Give reasons for your answer.
[Technology Exercise] b. Graph the equations y=(1/2) − (x²/24), y = (1 - cos x) / x², and y = 1/2 together for −2 ≤ x ≤2. Comment on the behavior of the graphs as x→0.
Verified step by step guidance1
Step 1: Understand the Sandwich Theorem (also known as the Squeeze Theorem). It states that if you have three functions f(x), g(x), and h(x) such that f(x) ≤ g(x) ≤ h(x) for all x in some interval around a point (except possibly at the point itself), and if the limits of f(x) and h(x) as x approaches that point are equal, then the limit of g(x) as x approaches that point is the same.
Step 2: Apply the Sandwich Theorem to the given inequalities.
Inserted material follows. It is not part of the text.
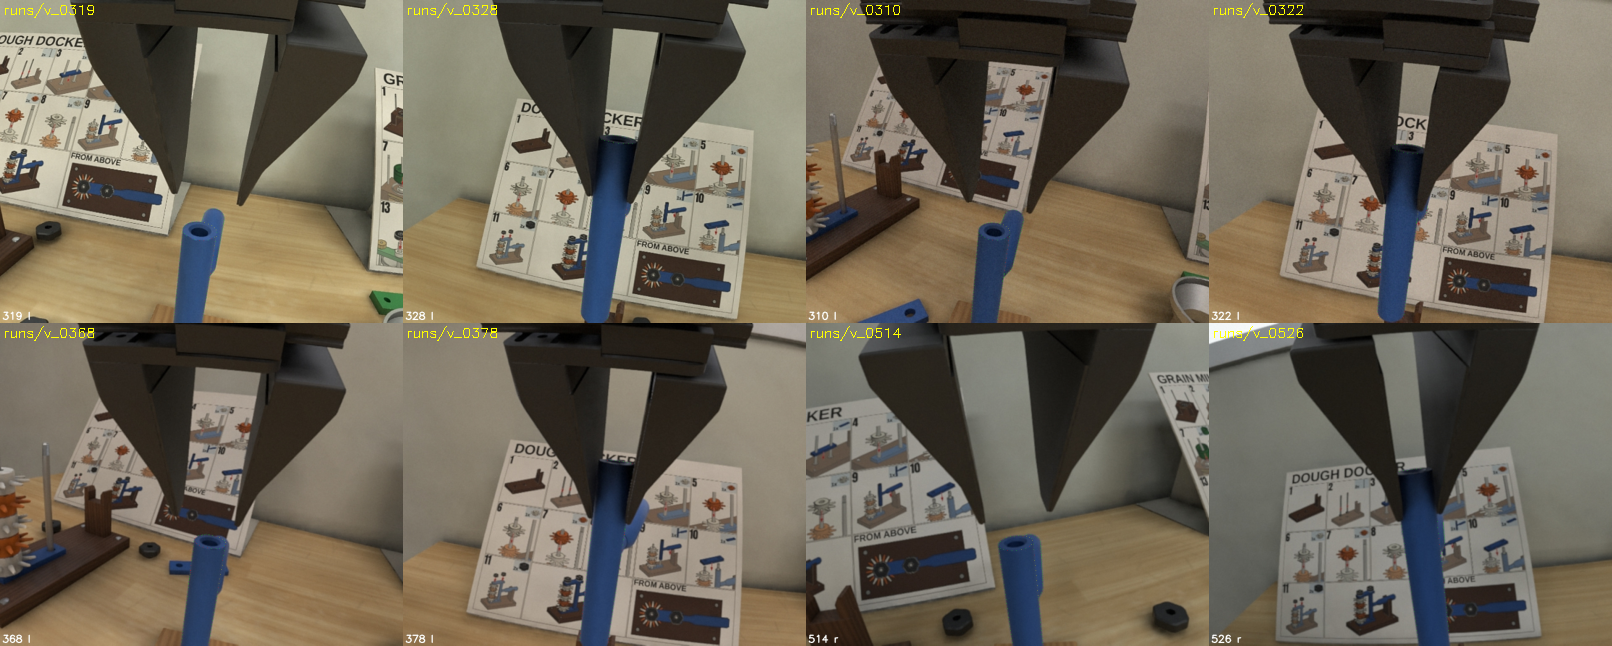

We have 1/2 - x²/24 < (1 - cos x)/x² < 1/2 for values of x close to zero. We need to find the limits of the bounding functions as x approaches 0.
Step 3: Calculate the limit of the lower bound function as x approaches 0. The function is f(x) = 1/2 - x²/24. As x approaches 0, x²/24 approaches 0, so the limit of f(x) is 1/2.
Step 4: Calculate the limit of the upper bound function as x approaches 0. The function is h(x) = 1/2, which is constant. Therefore, the limit of h(x) as x approaches 0 is also 1/2.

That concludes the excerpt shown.